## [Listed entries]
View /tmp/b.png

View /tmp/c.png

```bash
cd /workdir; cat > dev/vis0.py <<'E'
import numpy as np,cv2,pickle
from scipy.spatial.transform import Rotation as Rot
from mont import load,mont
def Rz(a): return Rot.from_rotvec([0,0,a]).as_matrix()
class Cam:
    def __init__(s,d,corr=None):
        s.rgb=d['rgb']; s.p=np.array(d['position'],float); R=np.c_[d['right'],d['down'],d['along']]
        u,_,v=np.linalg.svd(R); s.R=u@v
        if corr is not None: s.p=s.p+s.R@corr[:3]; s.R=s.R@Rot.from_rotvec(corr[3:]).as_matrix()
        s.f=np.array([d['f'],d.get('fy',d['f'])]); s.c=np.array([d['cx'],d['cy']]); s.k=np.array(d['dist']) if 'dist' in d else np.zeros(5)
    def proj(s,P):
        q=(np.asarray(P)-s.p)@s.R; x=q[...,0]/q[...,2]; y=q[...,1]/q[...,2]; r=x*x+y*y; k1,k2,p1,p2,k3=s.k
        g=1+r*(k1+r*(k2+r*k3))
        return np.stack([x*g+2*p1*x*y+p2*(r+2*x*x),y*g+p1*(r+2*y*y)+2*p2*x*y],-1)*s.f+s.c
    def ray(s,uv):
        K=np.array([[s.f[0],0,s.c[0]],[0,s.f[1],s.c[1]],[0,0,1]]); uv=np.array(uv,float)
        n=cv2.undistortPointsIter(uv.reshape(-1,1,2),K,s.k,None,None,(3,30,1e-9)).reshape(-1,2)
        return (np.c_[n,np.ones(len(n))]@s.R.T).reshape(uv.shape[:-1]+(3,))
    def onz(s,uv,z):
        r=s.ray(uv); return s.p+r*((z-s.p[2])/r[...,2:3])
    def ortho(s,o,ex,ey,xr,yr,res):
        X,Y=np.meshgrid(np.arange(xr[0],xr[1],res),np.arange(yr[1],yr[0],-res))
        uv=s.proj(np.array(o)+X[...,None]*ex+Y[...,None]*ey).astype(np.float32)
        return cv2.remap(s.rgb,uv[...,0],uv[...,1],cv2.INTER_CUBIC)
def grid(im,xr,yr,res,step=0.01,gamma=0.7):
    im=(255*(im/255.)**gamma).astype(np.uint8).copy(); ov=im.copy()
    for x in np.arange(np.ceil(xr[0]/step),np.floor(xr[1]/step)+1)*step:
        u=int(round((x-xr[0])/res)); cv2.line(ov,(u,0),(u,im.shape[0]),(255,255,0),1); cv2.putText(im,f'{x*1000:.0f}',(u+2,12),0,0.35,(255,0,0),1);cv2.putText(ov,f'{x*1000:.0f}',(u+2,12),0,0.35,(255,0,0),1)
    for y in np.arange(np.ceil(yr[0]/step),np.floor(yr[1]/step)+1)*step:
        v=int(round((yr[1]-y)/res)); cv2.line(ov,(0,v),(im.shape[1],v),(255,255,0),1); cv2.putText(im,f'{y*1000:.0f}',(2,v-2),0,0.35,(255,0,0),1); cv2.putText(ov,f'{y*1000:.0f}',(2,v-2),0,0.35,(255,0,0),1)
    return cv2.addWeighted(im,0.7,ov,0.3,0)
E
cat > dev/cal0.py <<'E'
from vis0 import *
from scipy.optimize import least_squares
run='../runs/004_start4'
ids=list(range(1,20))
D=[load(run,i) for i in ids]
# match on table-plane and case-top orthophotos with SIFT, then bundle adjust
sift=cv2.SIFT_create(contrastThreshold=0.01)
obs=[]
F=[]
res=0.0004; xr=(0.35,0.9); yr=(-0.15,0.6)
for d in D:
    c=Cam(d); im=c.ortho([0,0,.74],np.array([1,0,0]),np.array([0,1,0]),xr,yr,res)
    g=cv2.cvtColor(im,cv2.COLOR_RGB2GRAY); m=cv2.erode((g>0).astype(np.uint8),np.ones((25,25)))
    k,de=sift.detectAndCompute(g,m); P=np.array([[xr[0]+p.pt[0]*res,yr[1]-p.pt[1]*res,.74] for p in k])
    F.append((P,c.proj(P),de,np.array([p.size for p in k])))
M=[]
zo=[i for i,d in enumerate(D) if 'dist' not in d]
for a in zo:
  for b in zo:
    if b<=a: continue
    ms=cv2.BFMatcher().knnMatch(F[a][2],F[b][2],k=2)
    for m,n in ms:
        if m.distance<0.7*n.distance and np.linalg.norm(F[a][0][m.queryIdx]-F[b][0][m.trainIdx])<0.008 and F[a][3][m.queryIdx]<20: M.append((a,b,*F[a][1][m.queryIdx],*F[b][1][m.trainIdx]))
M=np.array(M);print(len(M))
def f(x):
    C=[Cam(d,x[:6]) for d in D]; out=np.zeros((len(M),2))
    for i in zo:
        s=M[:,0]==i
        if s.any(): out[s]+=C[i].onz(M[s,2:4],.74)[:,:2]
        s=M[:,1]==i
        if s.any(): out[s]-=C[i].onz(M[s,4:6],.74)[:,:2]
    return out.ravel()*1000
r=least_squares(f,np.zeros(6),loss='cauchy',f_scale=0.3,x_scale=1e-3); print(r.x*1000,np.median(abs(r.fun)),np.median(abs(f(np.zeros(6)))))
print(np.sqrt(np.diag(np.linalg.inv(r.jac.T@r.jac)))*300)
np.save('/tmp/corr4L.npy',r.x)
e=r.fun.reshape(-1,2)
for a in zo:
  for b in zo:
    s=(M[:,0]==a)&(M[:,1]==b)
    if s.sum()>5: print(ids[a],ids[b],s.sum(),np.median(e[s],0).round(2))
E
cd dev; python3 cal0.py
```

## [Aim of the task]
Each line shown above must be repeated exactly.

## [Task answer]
View /tmp/b.png

View /tmp/c.png

```bash
cd /workdir; cat > dev/vis0.py <<'E'
import numpy as np,cv2,pickle
from scipy.spatial.transform import Rotation as Rot
from mont import load,mont
def Rz(a): return Rot.from_rotvec([0,0,a]).as_matrix()
class Cam:
    def __init__(s,d,corr=None):
        s.rgb=d['rgb']; s.p=np.array(d['position'],float); R=np.c_[d['right'],d['down'],d['along']]
        u,_,v=np.linalg.svd(R); s.R=u@v
        if corr is not None: s.p=s.p+s.R@corr[:3]; s.R=s.R@Rot.from_rotvec(corr[3:]).as_matrix()
        s.f=np.array([d['f'],d.get('fy',d['f'])]); s.c=np.array([d['cx'],d['cy']]); s.k=np.array(d['dist']) if 'dist' in d else np.zeros(5)
    def proj(s,P):
        q=(np.asarray(P)-s.p)@s.R; x=q[...,0]/q[...,2]; y=q[...,1]/q[...,2]; r=x*x+y*y; k1,k2,p1,p2,k3=s.k
        g=1+r*(k1+r*(k2+r*k3))
        return np.stack([x*g+2*p1*x*y+p2*(r+2*x*x),y*g+p1*(r+2*y*y)+2*p2*x*y],-1)*s.f+s.c
    def ray(s,uv):
        K=np.array([[s.f[0],0,s.c[0]],[0,s.f[1],s.c[1]],[0,0,1]]); uv=np.array(uv,float)
        n=cv2.undistortPointsIter(uv.reshape(-1,1,2),K,s.k,None,None,(3,30,1e-9)).reshape(-1,2)
        return (np.c_[n,np.ones(len(n))]@s.R.T).reshape(uv.shape[:-1]+(3,))
    def onz(s,uv,z):
        r=s.ray(uv); return s.p+r*((z-s.p[2])/r[...,2:3])
    def ortho(s,o,ex,ey,xr,yr,res):
        X,Y=np.meshgrid(np.arange(xr[0],xr[1],res),np.arange(yr[1],yr[0],-res))
        uv=s.proj(np.array(o)+X[...,None]*ex+Y[...,None]*ey).astype(np.float32)
        return cv2.remap(s.rgb,uv[...,0],uv[...,1],cv2.INTER_CUBIC)
def grid(im,xr,yr,res,step=0.01,gamma=0.7):
    im=(255*(im/255.)**gamma).astype(np.uint8).copy(); ov=im.copy()
    for x in np.arange(np.ceil(xr[0]/step),np.floor(xr[1]/step)+1)*step:
        u=int(round((x-xr[0])/res)); cv2.line(ov,(u,0),(u,im.shape[0]),(255,255,0),1); cv2.putText(im,f'{x*1000:.0f}',(u+2,12),0,0.35,(255,0,0),1);cv2.putText(ov,f'{x*1000:.0f}',(u+2,12),0,0.35,(255,0,0),1)
    for y in np.arange(np.ceil(yr[0]/step),np.floor(yr[1]/step)+1)*step:
        v=int(round((yr[1]-y)/res)); cv2.line(ov,(0,v),(im.shape[1],v),(255,255,0),1); cv2.putText(im,f'{y*1000:.0f}',(2,v-2),0,0.35,(255,0,0),1); cv2.putText(ov,f'{y*1000:.0f}',(2,v-2),0,0.35,(255,0,0),1)
    return cv2.addWeighted(im,0.7,ov,0.3,0)
E
cat > dev/cal0.py <<'E'
from vis0 import *
from scipy.optimize import least_squares
run='../runs/004_start4'
ids=list(range(1,20))
D=[load(run,i) for i in ids]
# match on table-plane and case-top orthophotos with SIFT, then bundle adjust
sift=cv2.SIFT_create(contrastThreshold=0.01)
obs=[]
F=[]
res=0.0004; xr=(0.35,0.9); yr=(-0.15,0.6)
for d in D:
    c=Cam(d); im=c.ortho([0,0,.74],np.array([1,0,0]),np.array([0,1,0]),xr,yr,res)
    g=cv2.cvtColor(im,cv2.COLOR_RGB2GRAY); m=cv2.erode((g>0).astype(np.uint8),np.ones((25,25)))
    k,de=sift.detectAndCompute(g,m); P=np.array([[xr[0]+p.pt[0]*res,yr[1]-p.pt[1]*res,.74] for p in k])
    F.append((P,c.proj(P),de,np.array([p.size for p in k])))
M=[]
zo=[i for i,d in enumerate(D) if 'dist' not in d]
for a in zo:
  for b in zo:
    if b<=a: continue
    ms=cv2.BFMatcher().knnMatch(F[a][2],F[b][2],k=2)
    for m,n in ms:
        if m.distance<0.7*n.distance and np.linalg.norm(F[a][0][m.queryIdx]-F[b][0][m.trainIdx])<0.008 and F[a][3][m.queryIdx]<20: M.append((a,b,*F[a][1][m.queryIdx],*F[b][1][m.trainIdx]))
M=np.array(M);print(len(M))
def f(x):
    C=[Cam(d,x[:6]) for d in D]; out=np.zeros((len(M),2))
    for i in zo:
        s=M[:,0]==i
        if s.any(): out[s]+=C[i].onz(M[s,2:4],.74)[:,:2]
        s=M[:,1]==i
        if s.any(): out[s]-=C[i].onz(M[s,4:6],.74)[:,:2]
    return out.ravel()*1000
r=least_squares(f,np.zeros(6),loss='cauchy',f_scale=0.3,x_scale=1e-3); print(r.x*1000,np.median(abs(r.fun)),np.median(abs(f(np.zeros(6)))))
print(np.sqrt(np.diag(np.linalg.inv(r.jac.T@r.jac)))*300)
np.save('/tmp/corr4L.npy',r.x)
e=r.fun.reshape(-1,2)
for a in zo:
  for b in zo:
    s=(M[:,0]==a)&(M[:,1]==b)
    if s.sum()>5: print(ids[a],ids[b],s.sum(),np.median(e[s],0).round(2))
E
cd dev; python3 cal0.py
```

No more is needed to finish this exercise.